Theodore Levitt may have developed the whole product model to help companies compete more effectively with their products.  We wrote about the whole product game based on Mr. Levitt’s work.  Recently, I’ve been using a variant of this model as a way to view a product and upcoming roadmap items.  It is a powerful way to share a perspective on your product with the rest of the team, and frame conversations about where best to invest.

Whole Product Model

As a quick review, Mr. Levitt defined the following model:

Whole product model in bullseye format

Which works in that the center of the bullseye is the heart of the product, and as it grows, it reaches the potential of an imagined marvelous product.  It also follows that your product would be hollow if you only focused on the outer rings and not the center.

I’ve found, over the last year or so of messing with the model, that I prefer to think of it as layers building upon one another.

levitt's model, in a tower orientation

Minor Term Revision

When introducing this way of framing a market space to a team, I have found that I get more traction with the following variation on the model.

alternate terms for levitt's model

And I think of them as follows:

I believe this keeps with the spirit of what Mr. Levitt was getting at with his model.  Or at least it aligns with what I took away from it.  Any misrepresentations are my own, but please let me know in the comments if your brain went in a different direction after reading his article.

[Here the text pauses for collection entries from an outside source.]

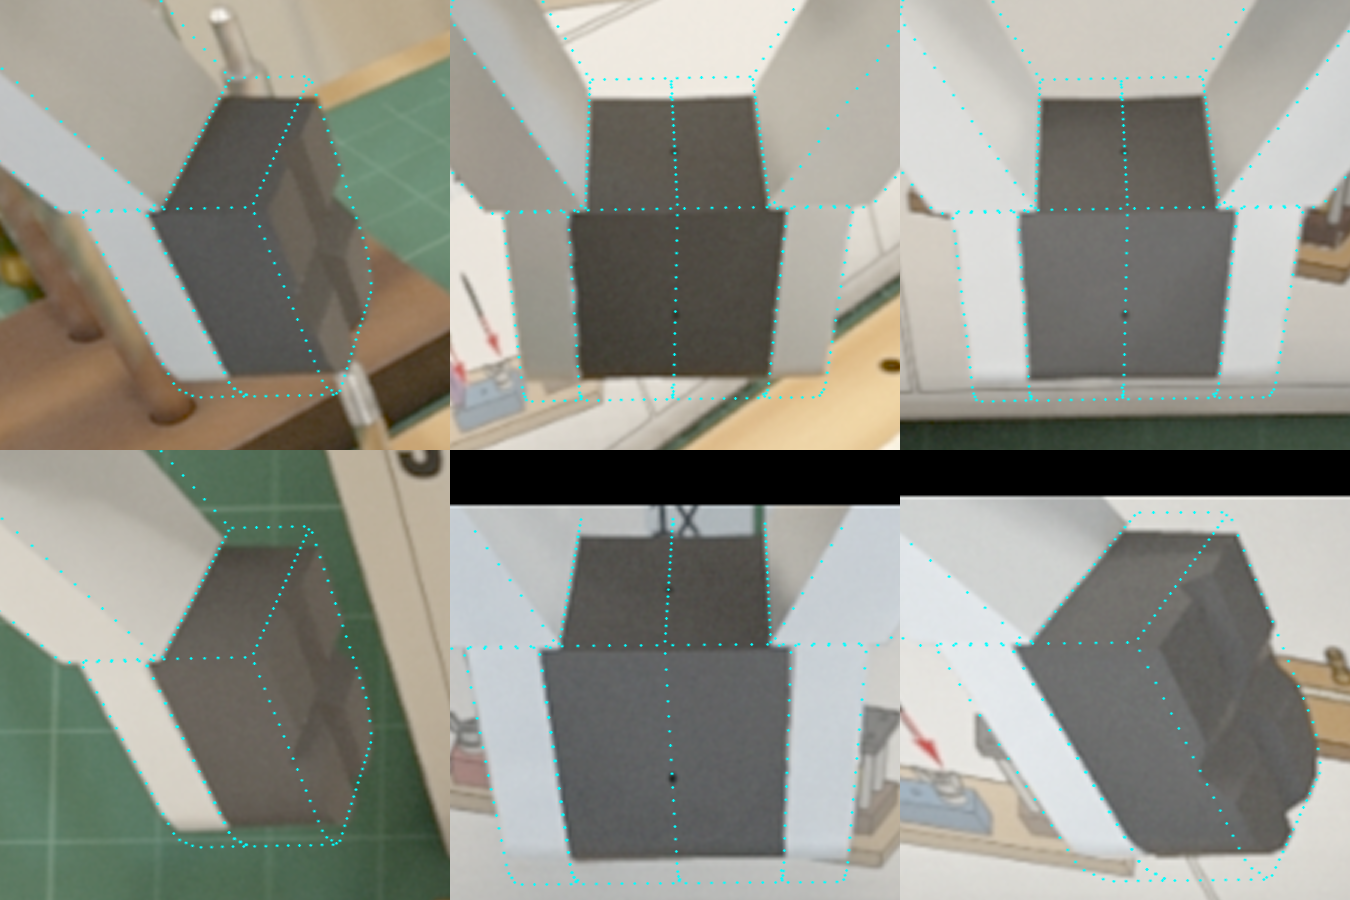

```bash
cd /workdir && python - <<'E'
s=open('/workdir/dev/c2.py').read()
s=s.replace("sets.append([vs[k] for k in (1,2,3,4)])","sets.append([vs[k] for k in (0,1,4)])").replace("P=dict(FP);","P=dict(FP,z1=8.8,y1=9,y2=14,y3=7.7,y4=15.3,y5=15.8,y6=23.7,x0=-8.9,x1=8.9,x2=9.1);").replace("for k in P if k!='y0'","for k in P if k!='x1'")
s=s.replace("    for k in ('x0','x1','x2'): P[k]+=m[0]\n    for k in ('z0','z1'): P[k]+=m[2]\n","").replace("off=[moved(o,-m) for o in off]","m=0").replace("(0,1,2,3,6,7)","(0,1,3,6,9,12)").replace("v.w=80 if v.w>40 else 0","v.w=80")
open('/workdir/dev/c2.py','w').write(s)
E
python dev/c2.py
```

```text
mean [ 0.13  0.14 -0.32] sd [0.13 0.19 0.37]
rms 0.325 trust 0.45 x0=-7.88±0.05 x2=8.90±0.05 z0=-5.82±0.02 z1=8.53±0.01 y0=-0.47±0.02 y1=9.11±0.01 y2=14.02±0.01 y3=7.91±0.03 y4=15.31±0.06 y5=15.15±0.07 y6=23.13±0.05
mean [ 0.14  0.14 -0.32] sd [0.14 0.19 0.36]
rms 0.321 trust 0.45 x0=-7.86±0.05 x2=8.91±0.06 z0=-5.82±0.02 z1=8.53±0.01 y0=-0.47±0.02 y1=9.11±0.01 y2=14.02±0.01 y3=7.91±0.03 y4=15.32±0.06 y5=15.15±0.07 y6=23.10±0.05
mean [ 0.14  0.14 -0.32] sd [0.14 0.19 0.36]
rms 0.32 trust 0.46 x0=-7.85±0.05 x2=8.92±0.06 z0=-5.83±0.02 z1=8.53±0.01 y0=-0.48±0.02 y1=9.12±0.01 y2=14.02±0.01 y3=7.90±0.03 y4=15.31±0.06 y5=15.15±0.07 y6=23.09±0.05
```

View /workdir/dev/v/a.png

Classifying Problems Using This Model

I was doing an exercise with a team, reviewing their current roadmap as part of the budgeting cycle.  The roadmap was what the team were proposing, and hoping to get funded.  This is a team which historically was more “inside out” in their thinking, and needed to be outside-in (market driven).

The question I wanted the team to answer was how does this investment make your product more competitive?

Ultimately, that’s what you’re going for – either strategic positioning of some sort, or an investment driven to improve your product.

logjam viewed from overhead

I put the four categories on the whiteboard, and the team members identified market problems (which were part of their product) and mapped them to each area.  At first, the team struggled to get started, with a bit of writer’s block.  We broke the logjam by identifying a feature which the team would ordinarily focus on.  Then we identified what market problem the feature was intended to address.  Once we had a problem identified, we could add it to the board.  Then we picked another feature, and did the same thing.

It would have been much easier to just identify the features.  The problem is that customers don’t care about features – they care about solving problems.  If you focus on the features, you can lose sight of the problems.  You may also fail to identify a competitor, who addresses the same problem with a different feature.

tanning bed

As an example, someone who sells tanning booths may really focus on the features that maximize the surface area being tanned, or the air-flow in the booth, competing on speeds and feeds with other booth vendors, and companies who make tanning beds.  They might easily be blindsided by the rub-on or spray-on tan products, who end up disrupting their markets.  The problem is that the booth vendor focused on features (coverage, temperature, etc), instead of problems (skin is not dark enough).

A Holistic View of Your Market

In the whole product game, we’re using divergent thinking and brainstorming to explore a problem space.  This exercise, classifying market problems is a convergent thinking exercise.  We capture our current understanding of the market, for the purpose of seeing how well our product is positioned to address the known problems.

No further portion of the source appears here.